Zu den Ländern, für die dies befürchtet worden ist, zählt Spanien nicht, sodass selbst im Fall drohender Untersuchungs- oder Strafhaft die Vollstreckung eines EuHB nicht abgelehnt werden kann.
Puigdemont wäre ja auch in Spanien gegenüber den von ihm befürchteten Verletzungen des fair trail-Gebots nicht rechtsschutzlos, denn Spanien ist an die Europäische Menschenrechtskonvention (EMRK) gebunden, sodass ihm jedenfalls der Weg zum Europäischen Gerichtshof für Menschenrechte wegen einer möglichen Verletzung von Art. 6 Abs. 1 EMRK offen stünde.
Das Verfahren muss in der Regel innerhalb von 60 Tagen abgeschlossen sein
Wenn in Brüssel ein spanischer EuHB eingeht, müssen die belgischen Behörden Puigdemont nicht unbedingt in Haft nehmen. Allerdings müssten sie sicherstellen, dass er sich nicht – wie Assange durch die Flucht in die Botschaft von Ecuador – nach Abschluss des Verfahrens über die Vollstreckung des EuHB in Belgien durch Flucht der Übergabe an Spanien entzöge.

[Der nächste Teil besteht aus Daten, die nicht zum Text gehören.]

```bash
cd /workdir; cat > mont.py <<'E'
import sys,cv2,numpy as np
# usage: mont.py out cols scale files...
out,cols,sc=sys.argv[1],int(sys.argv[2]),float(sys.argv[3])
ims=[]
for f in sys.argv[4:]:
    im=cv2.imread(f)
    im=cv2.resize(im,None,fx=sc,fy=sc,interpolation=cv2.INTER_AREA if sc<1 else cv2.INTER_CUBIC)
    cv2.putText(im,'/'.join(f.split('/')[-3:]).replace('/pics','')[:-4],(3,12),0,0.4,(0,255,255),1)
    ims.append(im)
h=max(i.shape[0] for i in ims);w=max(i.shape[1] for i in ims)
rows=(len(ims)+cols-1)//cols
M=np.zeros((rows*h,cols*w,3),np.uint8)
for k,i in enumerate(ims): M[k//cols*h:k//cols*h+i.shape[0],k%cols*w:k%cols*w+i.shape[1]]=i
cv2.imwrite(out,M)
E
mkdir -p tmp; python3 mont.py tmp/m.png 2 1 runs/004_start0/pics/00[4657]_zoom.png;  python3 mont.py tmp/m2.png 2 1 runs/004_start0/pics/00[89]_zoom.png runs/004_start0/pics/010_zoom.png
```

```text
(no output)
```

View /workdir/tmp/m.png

Für die Prüfung des EuHB bleibt den belgischen Behörden wenig Zeit: Nach Art. 17 Abs. 1 RB gilt unabhängig davon, ob eine der Katalogtaten zugrunde liegt, für jeden EuHB, dass er als Eilsache vollstreckt wird. Auch hinsichtlich der im RB vorgeschriebenen Fristen gibt es keinen Unterschied zwischen Fällen, bei denen aufgrund des RB eine Überprüfung der beiderseitigen Strafbarkeit entfällt, und den anderen Europäischen Haftbefehlen. Jeder EuHB, also auch einer, der "nur" auf die Unterschlagung öffentlicher Gelder gestützt werden kann, müsste im Regelfall binnen 60 Tagen vollstreckt werden.

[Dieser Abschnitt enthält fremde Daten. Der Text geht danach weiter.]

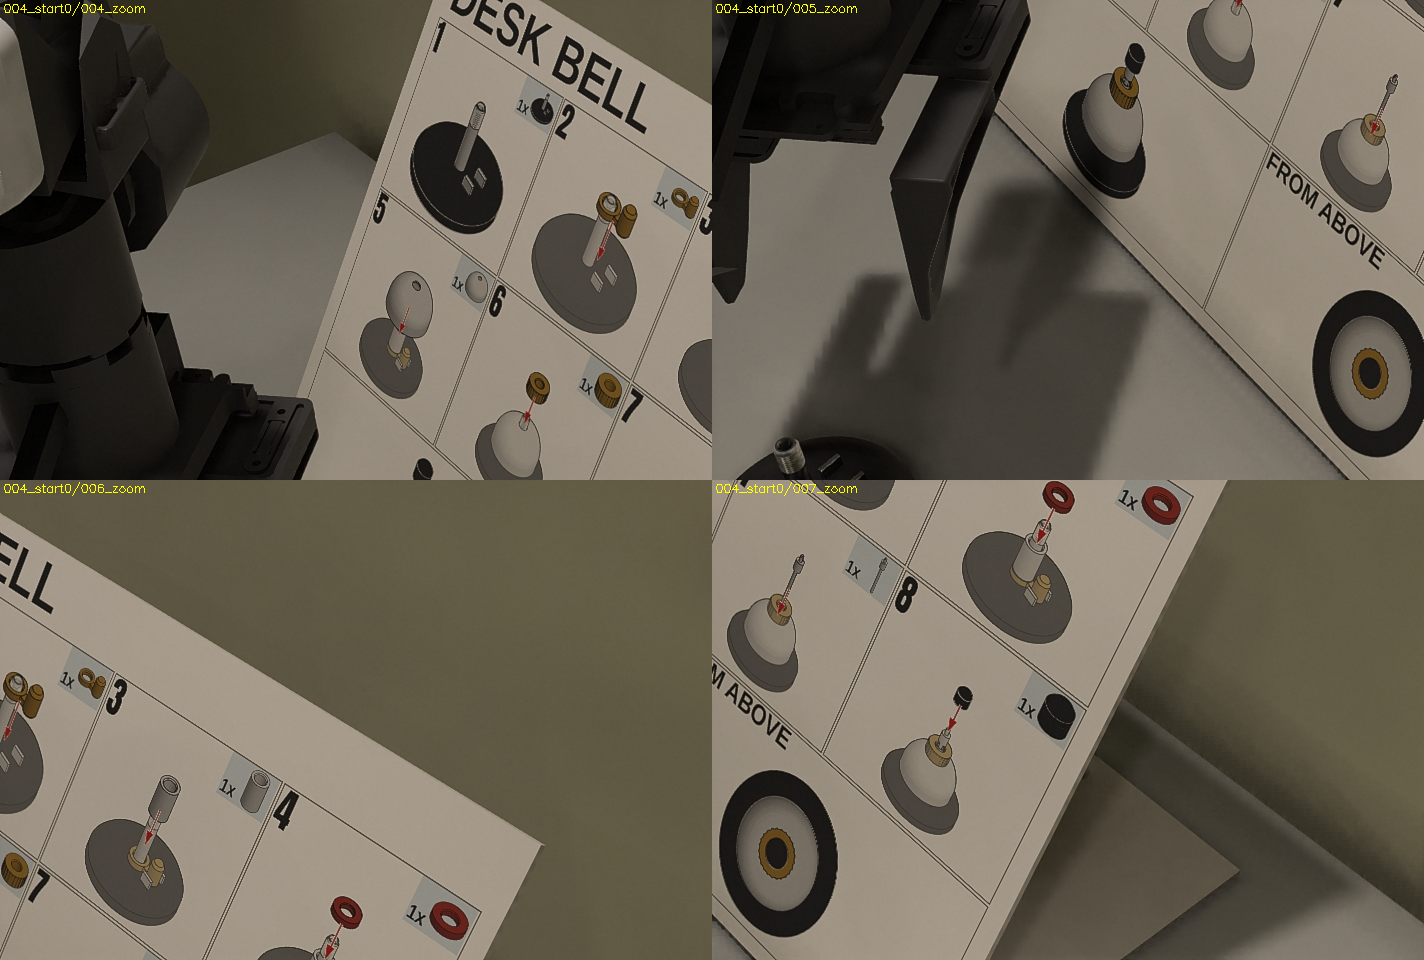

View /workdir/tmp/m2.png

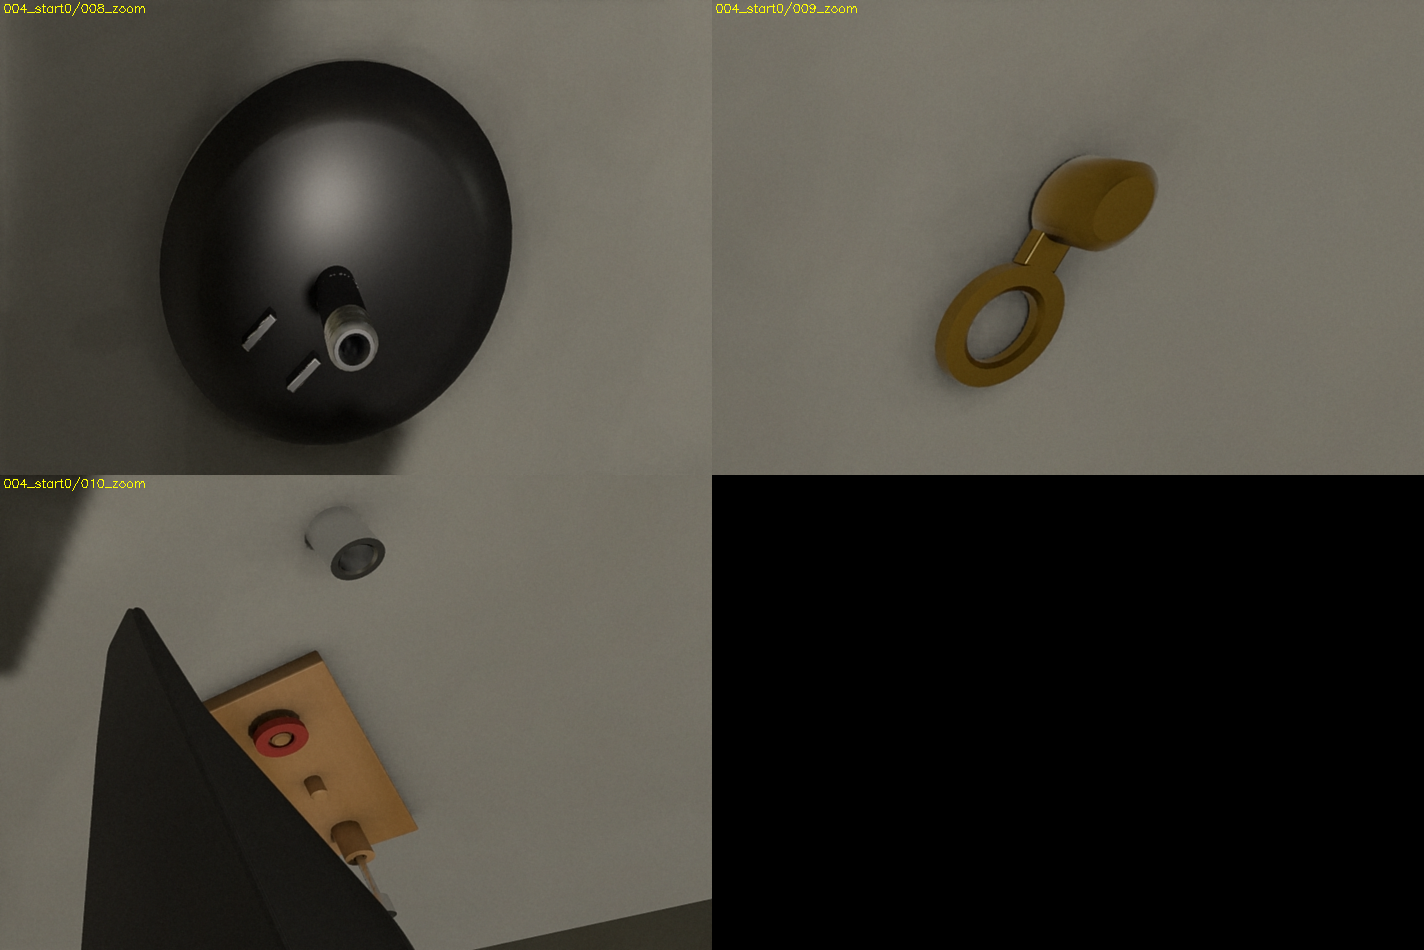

Soweit – wie von Puigdemonts Anwalt angekündigt – gegen ein Übergabeverlangen in Belgien Rechtsschutz nachgesucht werde, müssten auch die Entscheidungen im Rechtsmittelverfahren grundsätzlich innerhalb dieser Frist abgeschlossen sein. Nach Art. 17 Abs. 4 RB kann nur in Sonderfällen die Frist zur Vollstreckung um 30 Tage verlängert werden.
Zusammengefasst lässt sich also sagen: Die gegen Puigdemont im Raum stehenden Vorwürfe genügen zwar für die Ausstellung eines EuHB durch die spanische Justiz wegen Rebellion und Unterschlagung öffentlicher Gelder, doch könnte die belgische Justiz dessen Vollstreckung ablehnen, soweit das Verhalten in Belgien nicht strafbar ist. Dies erscheint allerdings vor allem für den Unterschlagungs-Vorwurf so gut wie ausgeschlossen. Ein allein darauf gestützter EuHB müsste also binnen 60, maximal 90 Tagen vollstreckt werden. Ob auf dieser Basis auch der Vorwurf der Rebellion angeklagt werden könnte, hängt wiederum davon ab, ob Belgien am Spezialitätsgrundsatz festhält oder nicht.
Prof. Dr. Martin Heger hat den Lehrstuhl für Strafrecht, Strafprozessrecht, europäisches Strafrecht und neuere Rechtsgeschichte an der Humboldt-Universität zu Berlin inne.